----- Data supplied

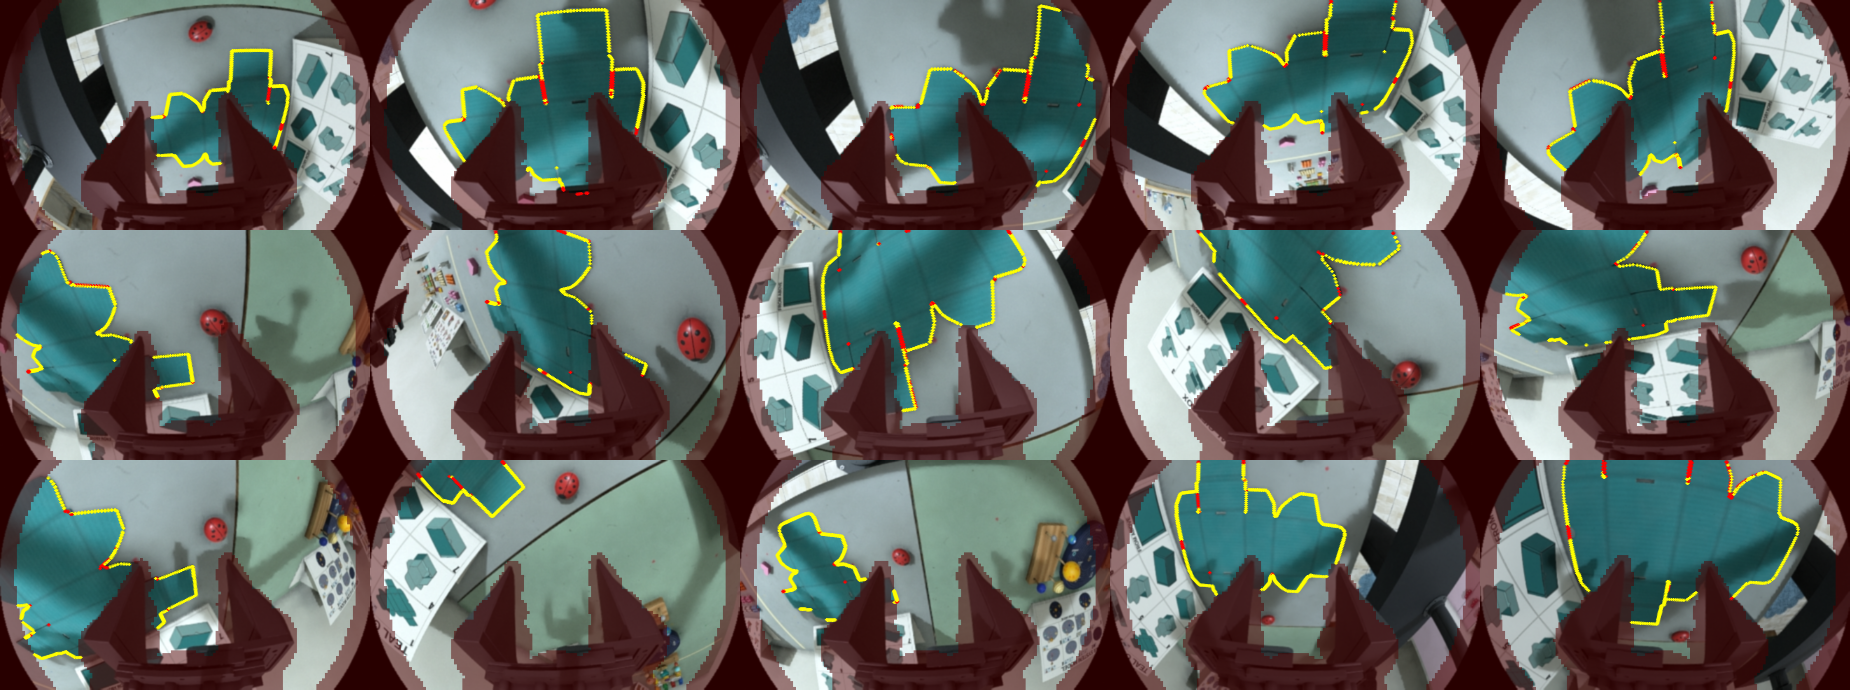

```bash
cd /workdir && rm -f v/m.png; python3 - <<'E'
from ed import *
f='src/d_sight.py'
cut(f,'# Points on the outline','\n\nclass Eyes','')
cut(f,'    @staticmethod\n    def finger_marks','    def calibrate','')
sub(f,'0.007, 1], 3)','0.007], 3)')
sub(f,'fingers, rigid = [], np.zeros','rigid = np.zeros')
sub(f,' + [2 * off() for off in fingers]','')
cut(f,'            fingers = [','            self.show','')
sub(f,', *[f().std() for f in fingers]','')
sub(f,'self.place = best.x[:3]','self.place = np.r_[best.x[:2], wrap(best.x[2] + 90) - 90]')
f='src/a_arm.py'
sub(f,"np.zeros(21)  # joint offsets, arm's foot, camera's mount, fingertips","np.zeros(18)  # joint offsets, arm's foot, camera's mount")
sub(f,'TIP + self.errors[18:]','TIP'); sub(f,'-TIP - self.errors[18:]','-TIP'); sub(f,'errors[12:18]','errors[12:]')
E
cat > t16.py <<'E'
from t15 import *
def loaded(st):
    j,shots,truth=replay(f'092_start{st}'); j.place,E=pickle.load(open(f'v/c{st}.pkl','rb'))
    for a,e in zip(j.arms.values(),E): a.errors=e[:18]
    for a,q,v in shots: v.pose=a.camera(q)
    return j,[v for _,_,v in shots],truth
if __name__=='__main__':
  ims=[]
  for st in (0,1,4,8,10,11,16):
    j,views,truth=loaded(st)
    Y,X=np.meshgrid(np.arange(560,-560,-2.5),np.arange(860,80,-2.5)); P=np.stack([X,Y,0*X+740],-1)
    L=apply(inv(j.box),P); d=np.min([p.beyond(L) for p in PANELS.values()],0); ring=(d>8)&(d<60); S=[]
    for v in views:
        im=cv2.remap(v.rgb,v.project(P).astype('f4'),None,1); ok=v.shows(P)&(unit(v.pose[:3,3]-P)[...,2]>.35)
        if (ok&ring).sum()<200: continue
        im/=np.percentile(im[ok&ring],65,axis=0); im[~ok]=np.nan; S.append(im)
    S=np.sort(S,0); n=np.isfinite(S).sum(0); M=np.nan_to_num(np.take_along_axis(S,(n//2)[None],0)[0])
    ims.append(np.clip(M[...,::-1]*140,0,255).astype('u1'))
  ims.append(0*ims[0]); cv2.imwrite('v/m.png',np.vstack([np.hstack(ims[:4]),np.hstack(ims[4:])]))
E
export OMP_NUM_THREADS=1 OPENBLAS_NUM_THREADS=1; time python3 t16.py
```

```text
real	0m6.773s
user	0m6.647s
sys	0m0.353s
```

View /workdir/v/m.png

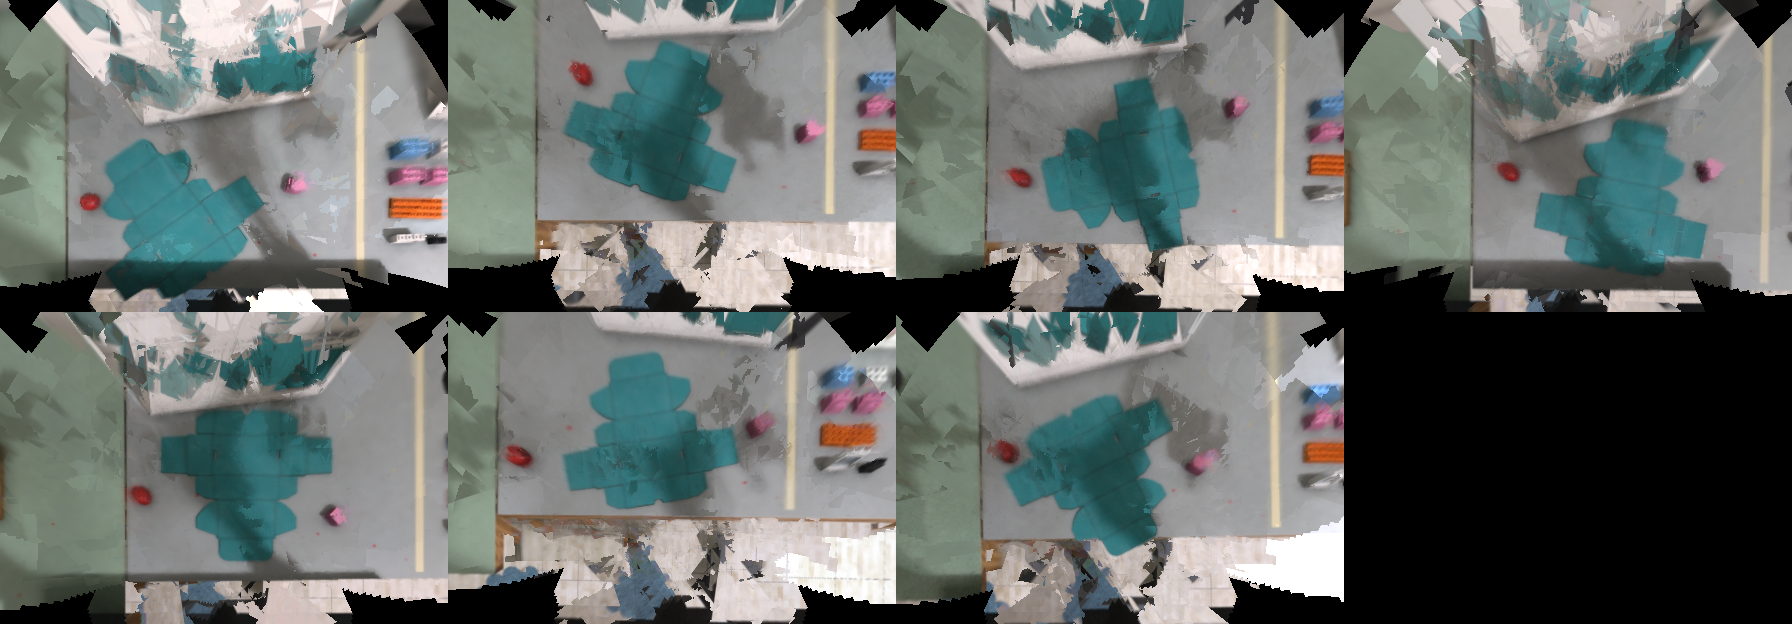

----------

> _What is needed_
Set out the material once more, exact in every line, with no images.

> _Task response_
```bash
cd /workdir && rm -f v/m.png; python3 - <<'E'
from ed import *
f='src/d_sight.py'
cut(f,'# Points on the outline','\n\nclass Eyes','')
cut(f,'    @staticmethod\n    def finger_marks','    def calibrate','')
sub(f,'0.007, 1], 3)','0.007], 3)')
sub(f,'fingers, rigid = [], np.zeros','rigid = np.zeros')
sub(f,' + [2 * off() for off in fingers]','')
cut(f,'            fingers = [','            self.show','')
sub(f,', *[f().std() for f in fingers]','')
sub(f,'self.place = best.x[:3]','self.place = np.r_[best.x[:2], wrap(best.x[2] + 90) - 90]')
f='src/a_arm.py'
sub(f,"np.zeros(21)  # joint offsets, arm's foot, camera's mount, fingertips","np.zeros(18)  # joint offsets, arm's foot, camera's mount")
sub(f,'TIP + self.errors[18:]','TIP'); sub(f,'-TIP - self.errors[18:]','-TIP'); sub(f,'errors[12:18]','errors[12:]')
E
cat > t16.py <<'E'
from t15 import *
def loaded(st):
    j,shots,truth=replay(f'092_start{st}'); j.place,E=pickle.load(open(f'v/c{st}.pkl','rb'))
    for a,e in zip(j.arms.values(),E): a.errors=e[:18]
    for a,q,v in shots: v.pose=a.camera(q)
    return j,[v for _,_,v in shots],truth
if __name__=='__main__':
  ims=[]
  for st in (0,1,4,8,10,11,16):
    j,views,truth=loaded(st)
    Y,X=np.meshgrid(np.arange(560,-560,-2.5),np.arange(860,80,-2.5)); P=np.stack([X,Y,0*X+740],-1)
    L=apply(inv(j.box),P); d=np.min([p.beyond(L) for p in PANELS.values()],0); ring=(d>8)&(d<60); S=[]
    for v in views:
        im=cv2.remap(v.rgb,v.project(P).astype('f4'),None,1); ok=v.shows(P)&(unit(v.pose[:3,3]-P)[...,2]>.35)
        if (ok&ring).sum()<200: continue
        im/=np.percentile(im[ok&ring],65,axis=0); im[~ok]=np.nan; S.append(im)
    S=np.sort(S,0); n=np.isfinite(S).sum(0); M=np.nan_to_num(np.take_along_axis(S,(n//2)[None],0)[0])
    ims.append(np.clip(M[...,::-1]*140,0,255).astype('u1'))
  ims.append(0*ims[0]); cv2.imwrite('v/m.png',np.vstack([np.hstack(ims[:4]),np.hstack(ims[4:])]))
E
export OMP_NUM_THREADS=1 OPENBLAS_NUM_THREADS=1; time python3 t16.py
```

```text
real	0m6.773s
user	0m6.647s
sys	0m0.353s
```

View /workdir/v/m.png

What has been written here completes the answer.